1. 4:15 PM: Add 1) 3 volumes of COLD 100% EtOH (50 microliters X 3 = 150 microliters) 2) 1/10 3M Sodium Acetate (20 microliters) 3) 1 microliter GlycoBlue
2. 4:35 PM: Incubate for 1 hour at -80 deg. C
3. 5:40 PM: Centrifuge 30 minutes at 0 deg. C. A blue pellet should be visible once finished centrifuging. Pellets will dissolve if in room temperature too long before performing next step!
4. Remove supernatant.
5. Air dry.
6. Resuspend in water.

Gel Electrophoresis February 13, 2008

• Gel Electrophoresis is primarily used to determine the length of a fragment of DNA. DNA Ladders are run beside experimental fragments as points of reference. A DNA Ladder contains all different lengths of DNA that when run out on a gel, separate to reveal the number of base pairs in each gene.

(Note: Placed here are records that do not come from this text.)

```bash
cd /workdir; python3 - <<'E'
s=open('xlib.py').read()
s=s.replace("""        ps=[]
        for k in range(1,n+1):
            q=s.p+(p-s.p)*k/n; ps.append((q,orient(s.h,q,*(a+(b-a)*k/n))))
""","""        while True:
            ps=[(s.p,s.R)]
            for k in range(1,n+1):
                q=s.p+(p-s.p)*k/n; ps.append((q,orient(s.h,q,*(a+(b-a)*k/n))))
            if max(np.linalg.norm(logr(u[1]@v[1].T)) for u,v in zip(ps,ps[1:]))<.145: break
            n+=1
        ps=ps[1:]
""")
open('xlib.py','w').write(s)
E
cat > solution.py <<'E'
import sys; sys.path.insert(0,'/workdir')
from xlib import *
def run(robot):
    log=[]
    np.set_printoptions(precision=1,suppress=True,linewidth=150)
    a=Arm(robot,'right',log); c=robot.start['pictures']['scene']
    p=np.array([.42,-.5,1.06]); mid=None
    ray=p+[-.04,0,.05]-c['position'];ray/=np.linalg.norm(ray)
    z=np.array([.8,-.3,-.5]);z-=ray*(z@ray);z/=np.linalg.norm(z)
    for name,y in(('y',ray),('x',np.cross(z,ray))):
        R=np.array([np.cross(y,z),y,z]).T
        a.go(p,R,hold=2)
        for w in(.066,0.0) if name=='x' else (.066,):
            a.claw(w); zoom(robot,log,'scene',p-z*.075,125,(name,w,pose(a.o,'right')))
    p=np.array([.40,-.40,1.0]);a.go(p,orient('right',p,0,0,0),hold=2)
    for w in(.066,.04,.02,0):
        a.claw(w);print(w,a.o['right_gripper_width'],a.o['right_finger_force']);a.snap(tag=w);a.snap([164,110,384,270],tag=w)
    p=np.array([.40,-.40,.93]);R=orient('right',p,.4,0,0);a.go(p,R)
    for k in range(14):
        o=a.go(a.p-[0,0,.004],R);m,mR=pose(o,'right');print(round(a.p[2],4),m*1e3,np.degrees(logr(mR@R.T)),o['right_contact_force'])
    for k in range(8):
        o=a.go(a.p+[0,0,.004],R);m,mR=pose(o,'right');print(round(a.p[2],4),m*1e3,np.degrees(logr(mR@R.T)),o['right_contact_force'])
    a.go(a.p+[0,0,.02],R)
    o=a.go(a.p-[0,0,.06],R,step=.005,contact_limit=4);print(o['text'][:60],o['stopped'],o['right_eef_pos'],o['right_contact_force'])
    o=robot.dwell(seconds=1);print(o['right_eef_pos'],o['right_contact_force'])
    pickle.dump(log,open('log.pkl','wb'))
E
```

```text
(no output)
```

1. Prepare the casting gel: 1% agarose gel - 1) 0.5 g agarose 2) 50 microliters TBE + SYBR safe.
2. Put the gel, WITHOUT the lid, in the microwave on HIGH for 1 minute.
3. Cool the bottle of gel under water.
4. Pour into the castings with rubber stoppers.
5. The gel takes approximately 20 minutes to set. Once gel is set make sure to remove the rubber stopprs.
6. DNA has a negative charge. The wells of the gel are aligned with on the negative side (Cathode). DNA will move away from the Cathode to the Anode (+).

• The gel acts as a sieve for fragements as small as 100 base pairs and as large as 50,000 base pairs. 0.3% large fragments - 2% large fragments.